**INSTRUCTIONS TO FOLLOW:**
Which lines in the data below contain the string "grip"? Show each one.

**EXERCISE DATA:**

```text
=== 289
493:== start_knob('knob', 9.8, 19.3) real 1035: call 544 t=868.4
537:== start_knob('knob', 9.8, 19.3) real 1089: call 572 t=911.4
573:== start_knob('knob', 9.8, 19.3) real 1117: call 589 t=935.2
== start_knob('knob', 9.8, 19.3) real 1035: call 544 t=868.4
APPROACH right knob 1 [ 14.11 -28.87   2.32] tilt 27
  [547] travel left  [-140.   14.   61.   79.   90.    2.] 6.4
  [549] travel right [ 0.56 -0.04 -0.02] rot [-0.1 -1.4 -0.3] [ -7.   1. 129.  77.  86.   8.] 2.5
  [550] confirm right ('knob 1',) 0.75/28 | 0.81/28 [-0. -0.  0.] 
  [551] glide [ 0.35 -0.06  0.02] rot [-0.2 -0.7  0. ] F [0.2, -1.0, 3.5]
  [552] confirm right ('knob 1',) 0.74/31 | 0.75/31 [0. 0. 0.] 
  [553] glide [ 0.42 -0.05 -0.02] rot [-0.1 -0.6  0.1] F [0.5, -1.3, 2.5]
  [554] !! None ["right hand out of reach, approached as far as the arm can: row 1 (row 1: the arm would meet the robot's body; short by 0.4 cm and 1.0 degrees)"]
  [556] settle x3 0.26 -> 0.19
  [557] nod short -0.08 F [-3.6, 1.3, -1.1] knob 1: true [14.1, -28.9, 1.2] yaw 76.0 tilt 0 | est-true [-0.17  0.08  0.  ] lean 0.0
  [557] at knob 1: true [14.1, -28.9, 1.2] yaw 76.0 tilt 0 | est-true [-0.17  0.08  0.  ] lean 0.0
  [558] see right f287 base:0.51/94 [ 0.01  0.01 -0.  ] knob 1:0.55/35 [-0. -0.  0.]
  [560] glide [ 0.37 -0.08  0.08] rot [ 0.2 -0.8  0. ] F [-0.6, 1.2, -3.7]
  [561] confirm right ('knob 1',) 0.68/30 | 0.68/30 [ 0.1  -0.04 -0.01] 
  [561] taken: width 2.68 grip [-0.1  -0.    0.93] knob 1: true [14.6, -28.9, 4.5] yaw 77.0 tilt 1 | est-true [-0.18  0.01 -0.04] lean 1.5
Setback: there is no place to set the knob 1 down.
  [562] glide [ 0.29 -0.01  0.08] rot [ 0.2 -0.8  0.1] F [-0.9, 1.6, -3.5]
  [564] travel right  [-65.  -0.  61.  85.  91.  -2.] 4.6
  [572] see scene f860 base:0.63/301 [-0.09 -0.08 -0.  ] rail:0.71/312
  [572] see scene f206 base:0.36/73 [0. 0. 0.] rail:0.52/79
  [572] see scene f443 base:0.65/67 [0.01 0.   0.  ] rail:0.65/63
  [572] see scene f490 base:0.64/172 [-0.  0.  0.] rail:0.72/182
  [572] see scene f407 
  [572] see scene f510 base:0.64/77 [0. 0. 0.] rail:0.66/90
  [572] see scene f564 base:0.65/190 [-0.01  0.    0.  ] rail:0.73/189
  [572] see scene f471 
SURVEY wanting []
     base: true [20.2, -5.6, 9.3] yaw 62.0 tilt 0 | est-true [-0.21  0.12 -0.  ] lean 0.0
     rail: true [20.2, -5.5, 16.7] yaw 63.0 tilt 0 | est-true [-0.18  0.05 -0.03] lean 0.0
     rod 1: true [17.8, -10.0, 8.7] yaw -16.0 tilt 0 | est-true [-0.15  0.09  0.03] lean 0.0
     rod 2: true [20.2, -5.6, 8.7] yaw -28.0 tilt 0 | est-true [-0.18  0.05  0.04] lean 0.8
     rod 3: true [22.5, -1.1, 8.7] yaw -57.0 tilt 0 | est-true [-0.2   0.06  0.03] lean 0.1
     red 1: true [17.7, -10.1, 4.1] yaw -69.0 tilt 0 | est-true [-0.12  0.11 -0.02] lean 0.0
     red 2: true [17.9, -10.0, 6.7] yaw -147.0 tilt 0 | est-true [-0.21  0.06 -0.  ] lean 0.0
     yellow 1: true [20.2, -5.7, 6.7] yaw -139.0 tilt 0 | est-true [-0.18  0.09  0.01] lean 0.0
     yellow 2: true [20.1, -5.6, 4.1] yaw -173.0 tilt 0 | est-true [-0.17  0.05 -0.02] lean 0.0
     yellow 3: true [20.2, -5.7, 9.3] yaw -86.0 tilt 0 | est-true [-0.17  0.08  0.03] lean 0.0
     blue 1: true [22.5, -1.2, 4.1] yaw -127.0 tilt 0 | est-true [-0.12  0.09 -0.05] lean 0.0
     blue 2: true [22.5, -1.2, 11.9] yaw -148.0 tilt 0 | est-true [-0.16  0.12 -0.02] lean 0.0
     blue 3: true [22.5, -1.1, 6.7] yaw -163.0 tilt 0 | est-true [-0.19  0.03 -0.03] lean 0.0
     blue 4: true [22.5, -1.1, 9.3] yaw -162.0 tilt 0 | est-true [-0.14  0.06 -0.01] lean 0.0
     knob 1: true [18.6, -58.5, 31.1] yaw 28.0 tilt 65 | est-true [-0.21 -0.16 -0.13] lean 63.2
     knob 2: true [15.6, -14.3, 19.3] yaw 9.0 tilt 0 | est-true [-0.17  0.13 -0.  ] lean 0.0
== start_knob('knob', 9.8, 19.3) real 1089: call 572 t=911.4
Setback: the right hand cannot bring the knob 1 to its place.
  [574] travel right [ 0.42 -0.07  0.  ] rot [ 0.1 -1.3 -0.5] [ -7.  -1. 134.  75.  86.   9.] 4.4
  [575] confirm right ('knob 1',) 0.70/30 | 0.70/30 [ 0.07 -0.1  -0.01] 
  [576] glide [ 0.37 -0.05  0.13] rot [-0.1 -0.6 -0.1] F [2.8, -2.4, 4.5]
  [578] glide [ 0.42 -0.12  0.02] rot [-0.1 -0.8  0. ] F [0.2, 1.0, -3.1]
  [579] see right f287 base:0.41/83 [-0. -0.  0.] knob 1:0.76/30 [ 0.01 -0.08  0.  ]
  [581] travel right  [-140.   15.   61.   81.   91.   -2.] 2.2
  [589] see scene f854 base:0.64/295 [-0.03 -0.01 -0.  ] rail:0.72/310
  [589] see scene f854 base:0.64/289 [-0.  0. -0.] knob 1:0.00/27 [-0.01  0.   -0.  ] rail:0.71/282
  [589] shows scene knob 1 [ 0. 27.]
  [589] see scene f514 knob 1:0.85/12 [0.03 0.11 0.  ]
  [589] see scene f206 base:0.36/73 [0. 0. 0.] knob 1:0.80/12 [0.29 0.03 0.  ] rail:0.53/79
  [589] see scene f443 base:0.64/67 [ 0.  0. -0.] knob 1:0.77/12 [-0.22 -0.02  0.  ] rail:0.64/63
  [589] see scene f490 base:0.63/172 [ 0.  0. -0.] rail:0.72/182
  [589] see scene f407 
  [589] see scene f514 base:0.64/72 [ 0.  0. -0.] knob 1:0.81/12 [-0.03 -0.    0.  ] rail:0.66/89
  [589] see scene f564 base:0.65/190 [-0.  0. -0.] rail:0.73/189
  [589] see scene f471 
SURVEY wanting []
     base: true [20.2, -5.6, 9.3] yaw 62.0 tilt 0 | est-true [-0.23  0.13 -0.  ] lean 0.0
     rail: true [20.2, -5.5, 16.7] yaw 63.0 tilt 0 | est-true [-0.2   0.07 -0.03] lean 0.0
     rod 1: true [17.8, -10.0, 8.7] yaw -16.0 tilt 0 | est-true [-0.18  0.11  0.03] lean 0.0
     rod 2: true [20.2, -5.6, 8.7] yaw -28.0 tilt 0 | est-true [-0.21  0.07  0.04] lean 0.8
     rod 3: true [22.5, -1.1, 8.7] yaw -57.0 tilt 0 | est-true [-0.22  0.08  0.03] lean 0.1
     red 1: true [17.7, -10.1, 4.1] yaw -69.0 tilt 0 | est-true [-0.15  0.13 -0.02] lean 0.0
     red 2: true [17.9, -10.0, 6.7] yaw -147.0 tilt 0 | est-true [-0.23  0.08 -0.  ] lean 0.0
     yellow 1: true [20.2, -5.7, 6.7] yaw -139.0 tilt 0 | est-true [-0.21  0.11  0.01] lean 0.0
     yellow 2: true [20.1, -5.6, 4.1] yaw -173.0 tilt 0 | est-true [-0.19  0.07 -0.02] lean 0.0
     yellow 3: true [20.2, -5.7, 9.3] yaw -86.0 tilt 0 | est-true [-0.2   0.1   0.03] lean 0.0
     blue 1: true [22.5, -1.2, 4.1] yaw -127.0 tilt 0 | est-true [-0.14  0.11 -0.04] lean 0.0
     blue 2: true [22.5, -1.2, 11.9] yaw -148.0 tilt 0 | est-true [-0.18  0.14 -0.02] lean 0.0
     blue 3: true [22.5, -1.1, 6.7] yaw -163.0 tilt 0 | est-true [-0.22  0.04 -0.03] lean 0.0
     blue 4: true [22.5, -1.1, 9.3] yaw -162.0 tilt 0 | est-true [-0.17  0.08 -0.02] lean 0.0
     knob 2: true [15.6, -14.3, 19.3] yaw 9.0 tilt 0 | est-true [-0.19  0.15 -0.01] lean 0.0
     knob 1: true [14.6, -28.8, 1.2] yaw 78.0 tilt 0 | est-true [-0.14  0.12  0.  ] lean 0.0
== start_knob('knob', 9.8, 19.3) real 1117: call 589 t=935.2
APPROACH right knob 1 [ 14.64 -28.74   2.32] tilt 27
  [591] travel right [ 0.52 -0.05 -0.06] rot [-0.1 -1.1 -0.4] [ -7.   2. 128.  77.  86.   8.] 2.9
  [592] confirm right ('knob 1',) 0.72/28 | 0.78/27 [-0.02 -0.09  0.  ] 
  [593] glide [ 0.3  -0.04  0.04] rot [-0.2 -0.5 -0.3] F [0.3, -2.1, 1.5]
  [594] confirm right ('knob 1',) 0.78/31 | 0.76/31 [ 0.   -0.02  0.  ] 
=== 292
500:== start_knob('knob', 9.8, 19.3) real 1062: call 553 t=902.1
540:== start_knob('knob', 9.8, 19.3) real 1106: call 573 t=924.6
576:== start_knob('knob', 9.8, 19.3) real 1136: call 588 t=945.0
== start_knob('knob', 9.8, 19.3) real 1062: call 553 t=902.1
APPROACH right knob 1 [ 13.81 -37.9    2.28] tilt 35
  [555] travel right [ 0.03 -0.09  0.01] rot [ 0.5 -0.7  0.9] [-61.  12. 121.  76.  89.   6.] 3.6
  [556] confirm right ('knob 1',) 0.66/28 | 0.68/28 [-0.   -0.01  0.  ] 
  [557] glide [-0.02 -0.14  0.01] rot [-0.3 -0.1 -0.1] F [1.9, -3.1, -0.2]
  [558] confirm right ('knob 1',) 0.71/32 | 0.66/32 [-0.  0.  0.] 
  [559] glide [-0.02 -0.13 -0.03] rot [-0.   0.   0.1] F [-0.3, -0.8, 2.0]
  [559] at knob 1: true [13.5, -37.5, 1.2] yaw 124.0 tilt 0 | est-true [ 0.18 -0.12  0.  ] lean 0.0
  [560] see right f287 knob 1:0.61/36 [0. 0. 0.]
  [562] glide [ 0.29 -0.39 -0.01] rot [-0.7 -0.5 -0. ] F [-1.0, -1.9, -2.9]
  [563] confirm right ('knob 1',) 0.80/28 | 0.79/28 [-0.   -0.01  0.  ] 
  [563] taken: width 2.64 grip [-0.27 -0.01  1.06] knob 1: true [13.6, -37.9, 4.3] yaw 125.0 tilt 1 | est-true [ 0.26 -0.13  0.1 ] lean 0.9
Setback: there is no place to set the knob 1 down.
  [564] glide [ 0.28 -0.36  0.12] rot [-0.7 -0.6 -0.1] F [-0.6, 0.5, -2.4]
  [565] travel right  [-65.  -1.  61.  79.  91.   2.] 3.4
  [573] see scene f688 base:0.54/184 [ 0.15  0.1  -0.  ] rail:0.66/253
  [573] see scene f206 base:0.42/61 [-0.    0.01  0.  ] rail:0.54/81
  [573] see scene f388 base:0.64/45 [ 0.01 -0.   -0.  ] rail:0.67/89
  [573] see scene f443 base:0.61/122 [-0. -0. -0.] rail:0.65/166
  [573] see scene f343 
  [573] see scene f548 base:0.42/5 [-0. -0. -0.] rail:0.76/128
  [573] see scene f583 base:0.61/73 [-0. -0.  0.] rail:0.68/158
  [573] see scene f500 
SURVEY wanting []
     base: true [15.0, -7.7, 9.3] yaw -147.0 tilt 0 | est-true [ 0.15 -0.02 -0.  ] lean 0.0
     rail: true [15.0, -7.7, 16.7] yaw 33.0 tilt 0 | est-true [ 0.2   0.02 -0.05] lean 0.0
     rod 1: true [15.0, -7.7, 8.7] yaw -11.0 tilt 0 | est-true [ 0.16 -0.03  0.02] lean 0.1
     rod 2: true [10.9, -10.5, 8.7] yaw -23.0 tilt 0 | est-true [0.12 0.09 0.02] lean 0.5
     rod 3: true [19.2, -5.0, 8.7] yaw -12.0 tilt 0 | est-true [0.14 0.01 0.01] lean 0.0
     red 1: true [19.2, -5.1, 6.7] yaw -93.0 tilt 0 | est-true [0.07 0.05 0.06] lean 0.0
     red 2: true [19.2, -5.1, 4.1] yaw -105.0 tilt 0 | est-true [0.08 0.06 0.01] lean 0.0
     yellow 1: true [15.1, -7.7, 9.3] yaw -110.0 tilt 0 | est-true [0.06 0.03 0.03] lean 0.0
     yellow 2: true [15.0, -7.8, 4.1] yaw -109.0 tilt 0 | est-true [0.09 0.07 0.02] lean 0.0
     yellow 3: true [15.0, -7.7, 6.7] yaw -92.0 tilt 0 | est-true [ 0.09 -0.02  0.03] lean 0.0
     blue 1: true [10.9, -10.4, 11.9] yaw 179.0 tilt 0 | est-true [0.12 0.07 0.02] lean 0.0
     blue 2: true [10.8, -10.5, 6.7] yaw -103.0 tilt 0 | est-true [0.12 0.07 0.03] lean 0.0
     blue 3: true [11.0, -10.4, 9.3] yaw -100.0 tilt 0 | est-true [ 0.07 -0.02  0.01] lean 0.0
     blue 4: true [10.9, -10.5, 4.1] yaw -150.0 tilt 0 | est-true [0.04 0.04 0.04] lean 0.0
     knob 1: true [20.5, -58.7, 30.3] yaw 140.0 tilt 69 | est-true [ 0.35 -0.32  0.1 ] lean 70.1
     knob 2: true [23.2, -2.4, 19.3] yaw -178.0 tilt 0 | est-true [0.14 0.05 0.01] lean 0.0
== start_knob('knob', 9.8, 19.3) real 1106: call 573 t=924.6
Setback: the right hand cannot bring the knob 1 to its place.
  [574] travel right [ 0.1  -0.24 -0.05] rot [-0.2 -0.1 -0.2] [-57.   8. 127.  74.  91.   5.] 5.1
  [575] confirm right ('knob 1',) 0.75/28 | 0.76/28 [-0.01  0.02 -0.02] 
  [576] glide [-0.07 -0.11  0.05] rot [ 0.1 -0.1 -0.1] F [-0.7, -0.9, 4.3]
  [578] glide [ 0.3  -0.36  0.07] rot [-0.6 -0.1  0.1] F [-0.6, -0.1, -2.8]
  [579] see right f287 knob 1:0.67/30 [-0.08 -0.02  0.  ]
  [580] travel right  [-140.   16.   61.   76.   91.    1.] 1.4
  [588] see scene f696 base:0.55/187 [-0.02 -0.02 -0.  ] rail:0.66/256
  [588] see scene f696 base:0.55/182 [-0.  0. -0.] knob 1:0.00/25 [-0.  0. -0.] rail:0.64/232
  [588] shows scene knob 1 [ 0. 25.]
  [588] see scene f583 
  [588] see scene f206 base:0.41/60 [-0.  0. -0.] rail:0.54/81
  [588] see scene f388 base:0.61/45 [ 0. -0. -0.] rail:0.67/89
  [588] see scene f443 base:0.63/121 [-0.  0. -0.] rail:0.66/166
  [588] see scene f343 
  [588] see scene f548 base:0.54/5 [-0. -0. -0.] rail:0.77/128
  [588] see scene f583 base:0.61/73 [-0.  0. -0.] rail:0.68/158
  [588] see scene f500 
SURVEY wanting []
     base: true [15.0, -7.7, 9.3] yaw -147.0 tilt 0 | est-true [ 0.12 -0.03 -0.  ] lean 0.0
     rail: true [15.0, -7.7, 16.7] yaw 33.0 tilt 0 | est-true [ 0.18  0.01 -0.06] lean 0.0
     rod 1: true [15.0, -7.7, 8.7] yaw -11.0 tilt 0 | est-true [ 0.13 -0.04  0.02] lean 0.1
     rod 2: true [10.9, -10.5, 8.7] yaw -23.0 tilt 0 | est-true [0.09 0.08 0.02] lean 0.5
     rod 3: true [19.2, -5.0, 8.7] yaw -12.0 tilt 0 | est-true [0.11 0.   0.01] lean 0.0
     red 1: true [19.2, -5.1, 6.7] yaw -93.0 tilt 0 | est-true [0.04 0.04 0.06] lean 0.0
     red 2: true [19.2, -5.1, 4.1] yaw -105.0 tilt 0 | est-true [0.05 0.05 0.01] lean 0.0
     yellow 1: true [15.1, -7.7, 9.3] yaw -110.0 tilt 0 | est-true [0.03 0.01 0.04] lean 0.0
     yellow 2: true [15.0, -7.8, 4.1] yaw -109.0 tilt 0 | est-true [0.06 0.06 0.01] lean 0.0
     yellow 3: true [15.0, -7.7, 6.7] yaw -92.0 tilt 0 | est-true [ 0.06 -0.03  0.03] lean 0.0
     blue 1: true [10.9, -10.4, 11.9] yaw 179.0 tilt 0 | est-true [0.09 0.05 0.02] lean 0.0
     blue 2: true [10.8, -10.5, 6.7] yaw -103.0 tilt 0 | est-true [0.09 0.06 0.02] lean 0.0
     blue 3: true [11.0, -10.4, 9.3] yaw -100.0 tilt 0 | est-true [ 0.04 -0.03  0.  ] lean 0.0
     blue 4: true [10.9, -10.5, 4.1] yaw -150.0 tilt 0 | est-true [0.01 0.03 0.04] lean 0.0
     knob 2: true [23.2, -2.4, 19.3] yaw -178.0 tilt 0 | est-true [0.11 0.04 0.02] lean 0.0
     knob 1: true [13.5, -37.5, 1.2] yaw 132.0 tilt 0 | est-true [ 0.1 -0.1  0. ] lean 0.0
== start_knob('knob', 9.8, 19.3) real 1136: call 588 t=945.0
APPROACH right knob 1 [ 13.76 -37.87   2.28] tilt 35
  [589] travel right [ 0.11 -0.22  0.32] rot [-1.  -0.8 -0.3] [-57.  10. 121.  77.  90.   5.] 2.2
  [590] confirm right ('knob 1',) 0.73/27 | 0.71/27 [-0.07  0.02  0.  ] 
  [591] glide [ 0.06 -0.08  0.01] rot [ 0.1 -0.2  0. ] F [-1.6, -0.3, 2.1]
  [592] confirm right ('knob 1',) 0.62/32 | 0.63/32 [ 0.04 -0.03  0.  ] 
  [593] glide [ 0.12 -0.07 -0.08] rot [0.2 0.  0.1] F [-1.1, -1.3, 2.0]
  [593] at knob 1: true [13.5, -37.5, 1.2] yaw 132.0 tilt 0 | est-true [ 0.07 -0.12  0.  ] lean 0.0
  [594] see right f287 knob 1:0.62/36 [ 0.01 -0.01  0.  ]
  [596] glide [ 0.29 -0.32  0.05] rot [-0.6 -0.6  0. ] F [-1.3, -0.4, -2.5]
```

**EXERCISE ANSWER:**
  [561] taken: width 2.68 grip [-0.1  -0.    0.93] knob 1: true [14.6, -28.9, 4.5] yaw 77.0 tilt 1 | est-true [-0.18  0.01 -0.04] lean 1.5
  [563] taken: width 2.64 grip [-0.27 -0.01  1.06] knob 1: true [13.6, -37.9, 4.3] yaw 125.0 tilt 1 | est-true [ 0.26 -0.13  0.1 ] lean 0.9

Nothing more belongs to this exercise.